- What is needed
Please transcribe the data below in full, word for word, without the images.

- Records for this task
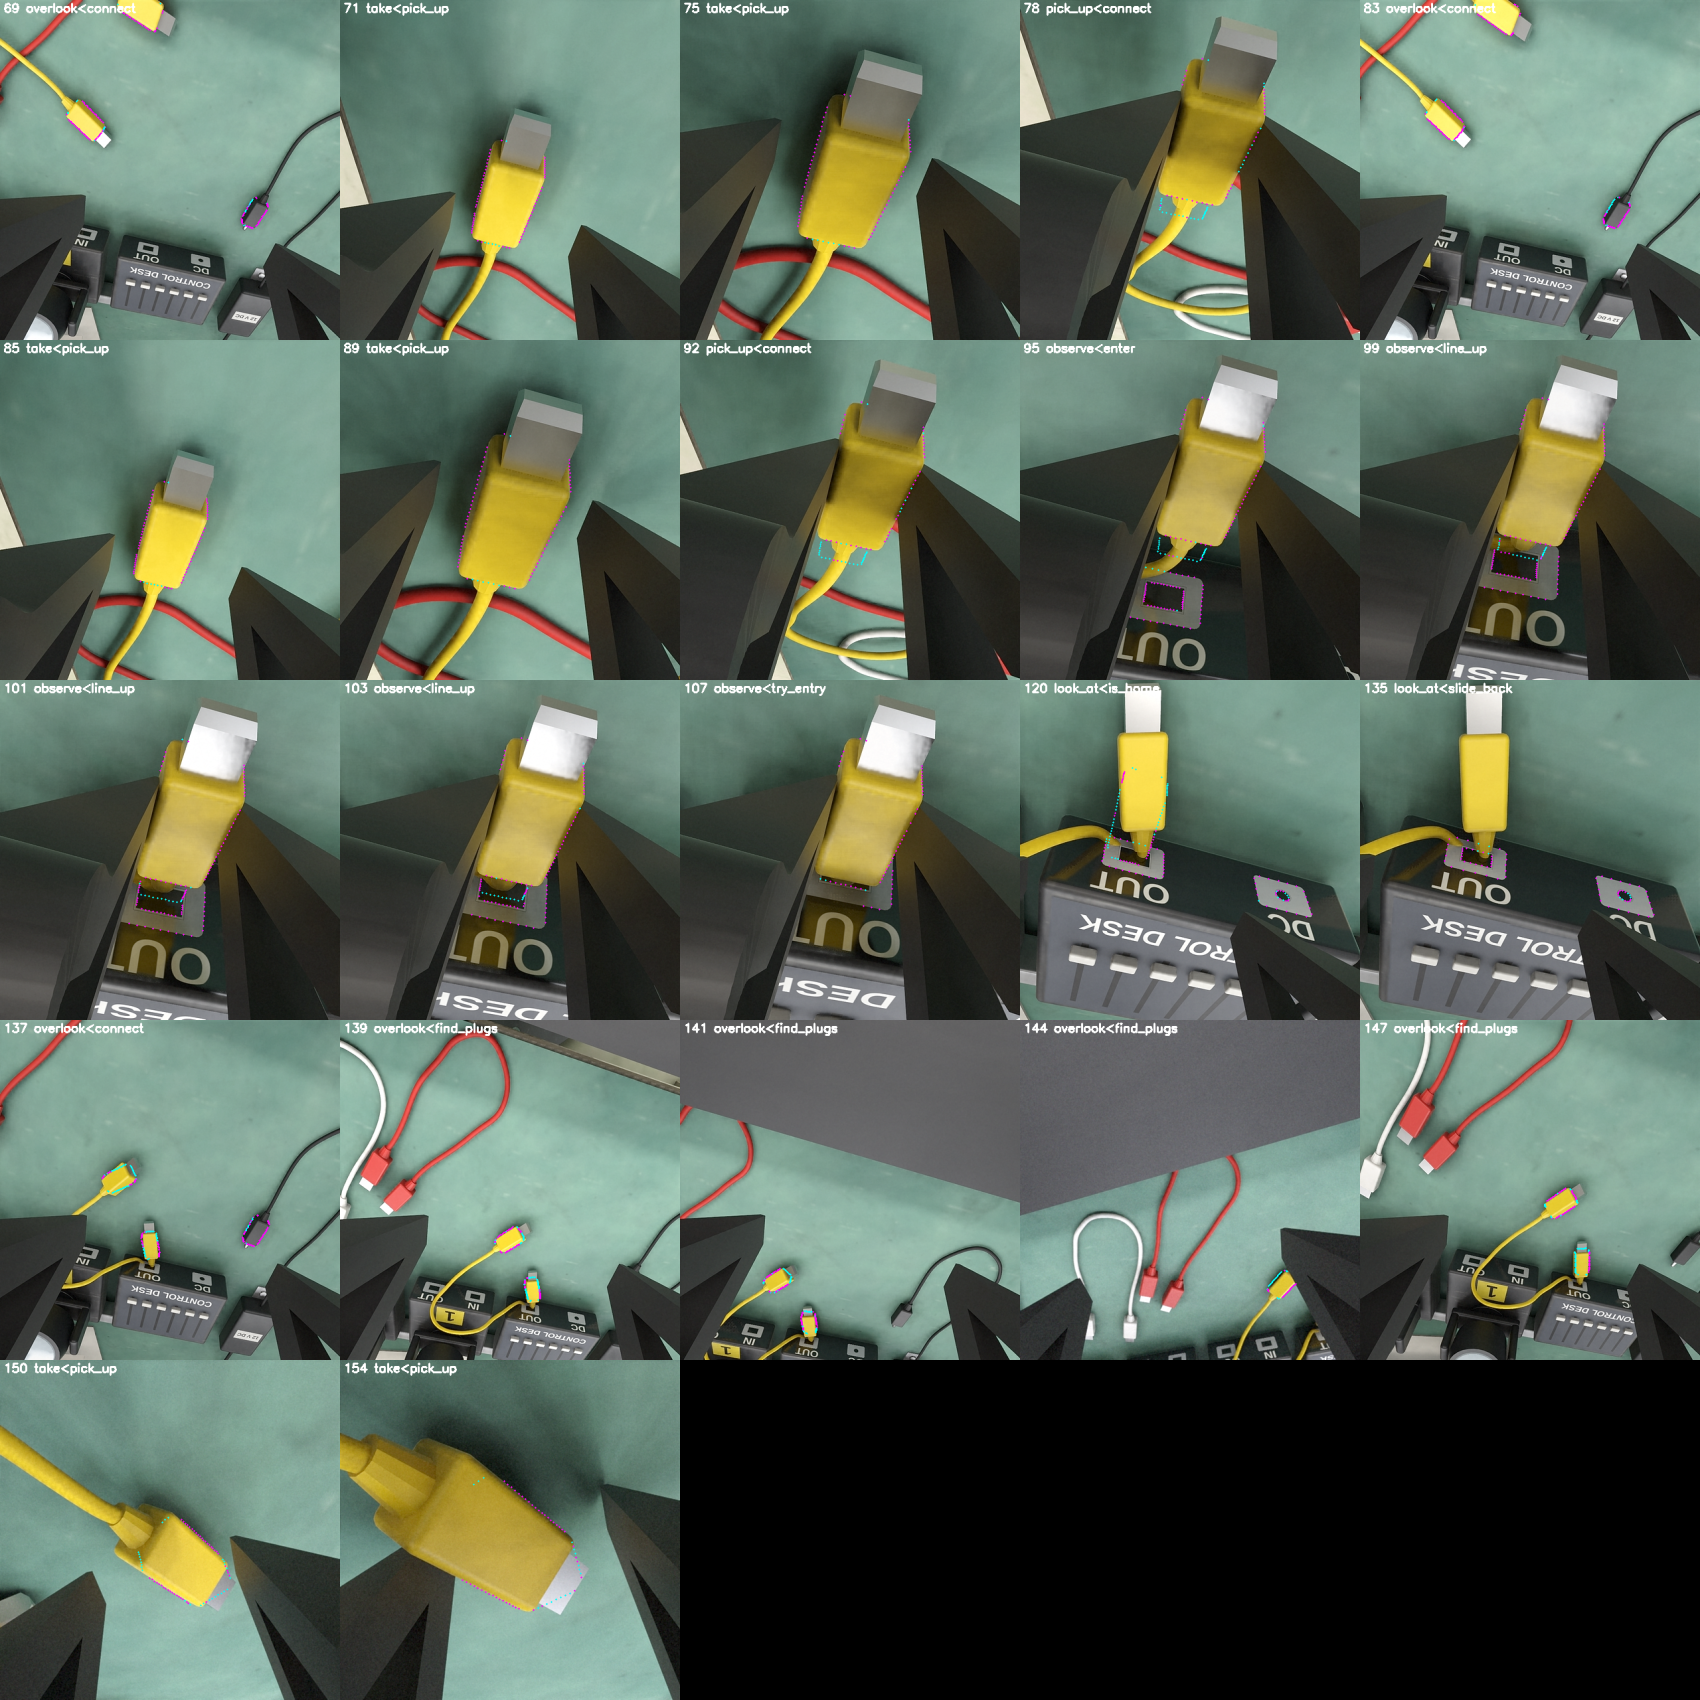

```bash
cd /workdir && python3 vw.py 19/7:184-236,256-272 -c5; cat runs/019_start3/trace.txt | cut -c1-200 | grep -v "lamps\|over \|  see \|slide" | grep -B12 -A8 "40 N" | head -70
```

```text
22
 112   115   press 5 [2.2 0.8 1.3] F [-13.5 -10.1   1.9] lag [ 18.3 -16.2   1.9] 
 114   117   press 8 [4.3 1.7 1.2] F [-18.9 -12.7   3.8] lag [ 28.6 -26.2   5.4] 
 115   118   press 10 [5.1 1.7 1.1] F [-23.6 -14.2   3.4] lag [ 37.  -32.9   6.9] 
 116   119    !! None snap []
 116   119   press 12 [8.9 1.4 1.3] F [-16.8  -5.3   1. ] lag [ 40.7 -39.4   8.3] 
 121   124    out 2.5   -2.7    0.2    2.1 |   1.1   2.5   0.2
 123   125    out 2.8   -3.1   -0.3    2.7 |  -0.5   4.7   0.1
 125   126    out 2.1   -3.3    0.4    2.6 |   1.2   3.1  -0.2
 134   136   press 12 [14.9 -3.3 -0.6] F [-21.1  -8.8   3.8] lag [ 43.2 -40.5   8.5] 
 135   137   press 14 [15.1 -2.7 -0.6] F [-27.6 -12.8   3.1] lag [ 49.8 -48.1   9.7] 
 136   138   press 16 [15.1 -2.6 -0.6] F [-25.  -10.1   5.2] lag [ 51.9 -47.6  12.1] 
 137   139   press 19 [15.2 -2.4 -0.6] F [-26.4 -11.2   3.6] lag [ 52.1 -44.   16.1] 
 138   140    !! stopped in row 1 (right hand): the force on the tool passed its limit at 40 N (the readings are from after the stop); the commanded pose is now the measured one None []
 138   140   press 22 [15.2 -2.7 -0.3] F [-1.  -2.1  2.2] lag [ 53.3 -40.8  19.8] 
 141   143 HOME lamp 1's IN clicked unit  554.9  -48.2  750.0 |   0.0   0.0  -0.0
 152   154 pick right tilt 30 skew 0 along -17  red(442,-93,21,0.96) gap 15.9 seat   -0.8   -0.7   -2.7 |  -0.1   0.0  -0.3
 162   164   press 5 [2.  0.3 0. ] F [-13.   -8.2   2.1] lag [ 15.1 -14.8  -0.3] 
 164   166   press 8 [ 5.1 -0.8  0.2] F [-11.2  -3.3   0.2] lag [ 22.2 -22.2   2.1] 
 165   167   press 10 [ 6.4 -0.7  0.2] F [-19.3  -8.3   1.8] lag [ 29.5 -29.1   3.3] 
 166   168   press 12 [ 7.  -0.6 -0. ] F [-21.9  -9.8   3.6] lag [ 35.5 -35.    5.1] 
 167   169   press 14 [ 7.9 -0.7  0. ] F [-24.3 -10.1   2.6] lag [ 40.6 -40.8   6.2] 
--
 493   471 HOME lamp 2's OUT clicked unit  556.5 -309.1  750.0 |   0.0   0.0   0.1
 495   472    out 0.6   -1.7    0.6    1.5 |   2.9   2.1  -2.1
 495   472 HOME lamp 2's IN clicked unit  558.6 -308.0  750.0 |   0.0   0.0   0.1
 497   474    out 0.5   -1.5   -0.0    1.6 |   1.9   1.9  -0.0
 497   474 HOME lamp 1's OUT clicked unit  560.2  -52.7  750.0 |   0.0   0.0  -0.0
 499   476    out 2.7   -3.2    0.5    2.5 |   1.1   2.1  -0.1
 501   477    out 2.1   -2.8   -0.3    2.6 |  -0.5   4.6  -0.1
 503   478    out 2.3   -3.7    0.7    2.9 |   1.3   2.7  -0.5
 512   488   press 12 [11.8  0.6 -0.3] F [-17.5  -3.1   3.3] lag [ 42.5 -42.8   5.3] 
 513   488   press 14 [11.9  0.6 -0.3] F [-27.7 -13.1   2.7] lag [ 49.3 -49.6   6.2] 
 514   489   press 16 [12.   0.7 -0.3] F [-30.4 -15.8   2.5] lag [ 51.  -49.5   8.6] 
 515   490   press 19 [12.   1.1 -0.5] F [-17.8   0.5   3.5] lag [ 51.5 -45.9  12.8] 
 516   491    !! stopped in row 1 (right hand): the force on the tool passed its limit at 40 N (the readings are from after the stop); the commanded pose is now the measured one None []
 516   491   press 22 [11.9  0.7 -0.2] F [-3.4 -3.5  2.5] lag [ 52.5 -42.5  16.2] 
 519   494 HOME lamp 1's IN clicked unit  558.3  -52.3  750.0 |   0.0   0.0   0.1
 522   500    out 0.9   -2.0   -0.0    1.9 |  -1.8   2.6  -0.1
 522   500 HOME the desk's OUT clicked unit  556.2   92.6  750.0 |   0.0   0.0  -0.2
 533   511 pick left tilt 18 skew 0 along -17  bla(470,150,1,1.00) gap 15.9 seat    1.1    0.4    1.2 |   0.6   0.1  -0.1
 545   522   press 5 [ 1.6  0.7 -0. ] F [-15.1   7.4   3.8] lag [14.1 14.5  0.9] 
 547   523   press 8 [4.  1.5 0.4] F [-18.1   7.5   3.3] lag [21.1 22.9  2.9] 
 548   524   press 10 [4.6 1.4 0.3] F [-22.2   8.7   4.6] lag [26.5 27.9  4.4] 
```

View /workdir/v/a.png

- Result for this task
```bash
cd /workdir && python3 vw.py 19/7:184-236,256-272 -c5; cat runs/019_start3/trace.txt | cut -c1-200 | grep -v "lamps\|over \|  see \|slide" | grep -B12 -A8 "40 N" | head -70
```

```text
22
 112   115   press 5 [2.2 0.8 1.3] F [-13.5 -10.1   1.9] lag [ 18.3 -16.2   1.9] 
 114   117   press 8 [4.3 1.7 1.2] F [-18.9 -12.7   3.8] lag [ 28.6 -26.2   5.4] 
 115   118   press 10 [5.1 1.7 1.1] F [-23.6 -14.2   3.4] lag [ 37.  -32.9   6.9] 
 116   119    !! None snap []
 116   119   press 12 [8.9 1.4 1.3] F [-16.8  -5.3   1. ] lag [ 40.7 -39.4   8.3] 
 121   124    out 2.5   -2.7    0.2    2.1 |   1.1   2.5   0.2
 123   125    out 2.8   -3.1   -0.3    2.7 |  -0.5   4.7   0.1
 125   126    out 2.1   -3.3    0.4    2.6 |   1.2   3.1  -0.2
 134   136   press 12 [14.9 -3.3 -0.6] F [-21.1  -8.8   3.8] lag [ 43.2 -40.5   8.5] 
 135   137   press 14 [15.1 -2.7 -0.6] F [-27.6 -12.8   3.1] lag [ 49.8 -48.1   9.7] 
 136   138   press 16 [15.1 -2.6 -0.6] F [-25.  -10.1   5.2] lag [ 51.9 -47.6  12.1] 
 137   139   press 19 [15.2 -2.4 -0.6] F [-26.4 -11.2   3.6] lag [ 52.1 -44.   16.1] 
 138   140    !! stopped in row 1 (right hand): the force on the tool passed its limit at 40 N (the readings are from after the stop); the commanded pose is now the measured one None []
 138   140   press 22 [15.2 -2.7 -0.3] F [-1.  -2.1  2.2] lag [ 53.3 -40.8  19.8] 
 141   143 HOME lamp 1's IN clicked unit  554.9  -48.2  750.0 |   0.0   0.0  -0.0
 152   154 pick right tilt 30 skew 0 along -17  red(442,-93,21,0.96) gap 15.9 seat   -0.8   -0.7   -2.7 |  -0.1   0.0  -0.3
 162   164   press 5 [2.  0.3 0. ] F [-13.   -8.2   2.1] lag [ 15.1 -14.8  -0.3] 
 164   166   press 8 [ 5.1 -0.8  0.2] F [-11.2  -3.3   0.2] lag [ 22.2 -22.2   2.1] 
 165   167   press 10 [ 6.4 -0.7  0.2] F [-19.3  -8.3   1.8] lag [ 29.5 -29.1   3.3] 
 166   168   press 12 [ 7.  -0.6 -0. ] F [-21.9  -9.8   3.6] lag [ 35.5 -35.    5.1] 
 167   169   press 14 [ 7.9 -0.7  0. ] F [-24.3 -10.1   2.6] lag [ 40.6 -40.8   6.2] 
--
 493   471 HOME lamp 2's OUT clicked unit  556.5 -309.1  750.0 |   0.0   0.0   0.1
 495   472    out 0.6   -1.7    0.6    1.5 |   2.9   2.1  -2.1
 495   472 HOME lamp 2's IN clicked unit  558.6 -308.0  750.0 |   0.0   0.0   0.1
 497   474    out 0.5   -1.5   -0.0    1.6 |   1.9   1.9  -0.0
 497   474 HOME lamp 1's OUT clicked unit  560.2  -52.7  750.0 |   0.0   0.0  -0.0
 499   476    out 2.7   -3.2    0.5    2.5 |   1.1   2.1  -0.1
 501   477    out 2.1   -2.8   -0.3    2.6 |  -0.5   4.6  -0.1
 503   478    out 2.3   -3.7    0.7    2.9 |   1.3   2.7  -0.5
 512   488   press 12 [11.8  0.6 -0.3] F [-17.5  -3.1   3.3] lag [ 42.5 -42.8   5.3] 
 513   488   press 14 [11.9  0.6 -0.3] F [-27.7 -13.1   2.7] lag [ 49.3 -49.6   6.2] 
 514   489   press 16 [12.   0.7 -0.3] F [-30.4 -15.8   2.5] lag [ 51.  -49.5   8.6] 
 515   490   press 19 [12.   1.1 -0.5] F [-17.8   0.5   3.5] lag [ 51.5 -45.9  12.8] 
 516   491    !! stopped in row 1 (right hand): the force on the tool passed its limit at 40 N (the readings are from after the stop); the commanded pose is now the measured one None []
 516   491   press 22 [11.9  0.7 -0.2] F [-3.4 -3.5  2.5] lag [ 52.5 -42.5  16.2] 
 519   494 HOME lamp 1's IN clicked unit  558.3  -52.3  750.0 |   0.0   0.0   0.1
 522   500    out 0.9   -2.0   -0.0    1.9 |  -1.8   2.6  -0.1
 522   500 HOME the desk's OUT clicked unit  556.2   92.6  750.0 |   0.0   0.0  -0.2
 533   511 pick left tilt 18 skew 0 along -17  bla(470,150,1,1.00) gap 15.9 seat    1.1    0.4    1.2 |   0.6   0.1  -0.1
 545   522   press 5 [ 1.6  0.7 -0. ] F [-15.1   7.4   3.8] lag [14.1 14.5  0.9] 
 547   523   press 8 [4.  1.5 0.4] F [-18.1   7.5   3.3] lag [21.1 22.9  2.9] 
 548   524   press 10 [4.6 1.4 0.3] F [-22.2   8.7   4.6] lag [26.5 27.9  4.4] 
```

View /workdir/v/a.png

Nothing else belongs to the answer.